Sir Jonathan Wolfe Miller

Sir Jonathan Wolfe Miller (Avatar)

1934-2019

Vol XII

Web

Sir Jonathan Wolfe Miller

1934-2019

Vol XII

Web

b.21 July 1934 d.27 November 2019

Kt(2002) CBE(1983) BA Cantab(1956) MB BChir(1959) Hon DLitt Leicester(1981) Hon RA(1991) Hon DLitt Cantab(1996) FRCP(1997) FRCP Edin(1998)

Sir Jonathan Miller, after qualifying in medicine and completing appointments as a junior doctor, changed career direction to become one of the most outstanding creative talents of his generation. His highly original mind led him to make significant contributions to cultural life in Britain and abroad, first as a performer and then as a director of television documentaries, of theatre and, above all, of classical opera.

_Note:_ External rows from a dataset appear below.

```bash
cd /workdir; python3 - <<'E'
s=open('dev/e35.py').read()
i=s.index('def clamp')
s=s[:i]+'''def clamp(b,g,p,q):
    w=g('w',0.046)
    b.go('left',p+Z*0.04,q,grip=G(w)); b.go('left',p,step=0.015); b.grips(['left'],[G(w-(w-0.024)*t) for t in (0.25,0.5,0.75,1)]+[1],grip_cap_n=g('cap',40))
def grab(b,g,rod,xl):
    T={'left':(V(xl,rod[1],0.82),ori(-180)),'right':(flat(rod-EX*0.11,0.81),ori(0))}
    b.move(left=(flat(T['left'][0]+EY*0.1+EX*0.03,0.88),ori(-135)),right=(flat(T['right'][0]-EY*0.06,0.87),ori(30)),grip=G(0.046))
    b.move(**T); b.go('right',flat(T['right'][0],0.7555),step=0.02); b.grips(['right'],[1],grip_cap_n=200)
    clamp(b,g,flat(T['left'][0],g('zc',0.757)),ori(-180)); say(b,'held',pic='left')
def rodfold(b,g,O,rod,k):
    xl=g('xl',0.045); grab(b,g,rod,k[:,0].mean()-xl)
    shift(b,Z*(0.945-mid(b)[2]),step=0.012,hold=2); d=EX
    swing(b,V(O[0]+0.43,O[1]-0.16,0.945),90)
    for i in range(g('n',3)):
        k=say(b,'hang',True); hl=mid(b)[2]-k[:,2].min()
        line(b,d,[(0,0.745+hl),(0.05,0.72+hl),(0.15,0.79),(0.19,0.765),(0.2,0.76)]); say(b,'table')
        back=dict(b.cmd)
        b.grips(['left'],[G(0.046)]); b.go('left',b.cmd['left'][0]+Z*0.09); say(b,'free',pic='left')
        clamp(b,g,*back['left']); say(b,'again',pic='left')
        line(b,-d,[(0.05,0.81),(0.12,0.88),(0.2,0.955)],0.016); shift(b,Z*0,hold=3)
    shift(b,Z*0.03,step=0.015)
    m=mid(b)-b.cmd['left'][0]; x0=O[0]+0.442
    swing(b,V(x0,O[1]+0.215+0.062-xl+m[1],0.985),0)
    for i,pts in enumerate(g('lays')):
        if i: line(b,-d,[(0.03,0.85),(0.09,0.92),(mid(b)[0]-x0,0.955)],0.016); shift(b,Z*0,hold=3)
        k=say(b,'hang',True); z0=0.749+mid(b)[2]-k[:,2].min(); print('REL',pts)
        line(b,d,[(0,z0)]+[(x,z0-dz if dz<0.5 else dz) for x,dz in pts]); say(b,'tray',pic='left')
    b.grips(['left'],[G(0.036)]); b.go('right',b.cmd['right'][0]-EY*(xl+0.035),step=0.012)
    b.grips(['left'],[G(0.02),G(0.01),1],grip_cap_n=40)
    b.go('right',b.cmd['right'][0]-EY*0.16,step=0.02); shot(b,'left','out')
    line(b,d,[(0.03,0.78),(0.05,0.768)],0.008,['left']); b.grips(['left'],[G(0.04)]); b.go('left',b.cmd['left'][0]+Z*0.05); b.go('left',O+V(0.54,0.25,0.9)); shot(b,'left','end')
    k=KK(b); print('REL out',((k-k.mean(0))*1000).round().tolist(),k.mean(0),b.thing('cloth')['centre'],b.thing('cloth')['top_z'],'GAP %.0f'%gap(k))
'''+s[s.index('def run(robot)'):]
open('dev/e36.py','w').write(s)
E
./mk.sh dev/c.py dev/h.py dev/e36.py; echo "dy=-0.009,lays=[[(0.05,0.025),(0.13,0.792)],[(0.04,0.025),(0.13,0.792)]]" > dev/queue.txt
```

Miller was born in London, the child of two intellectual Jewish parents. His father, Emanuel Miller played an important part in the early development of child and adolescent psychiatry in the UK. As well as being an accomplished artist, he had a profound knowledge of anthropology and history. Miller’s mother, Betty Miller née Bergson-Spiro, was a novelist and literary critic, who wrote a well-regarded portrait of the poet, Robert Browning. She suffered from young-onset dementia.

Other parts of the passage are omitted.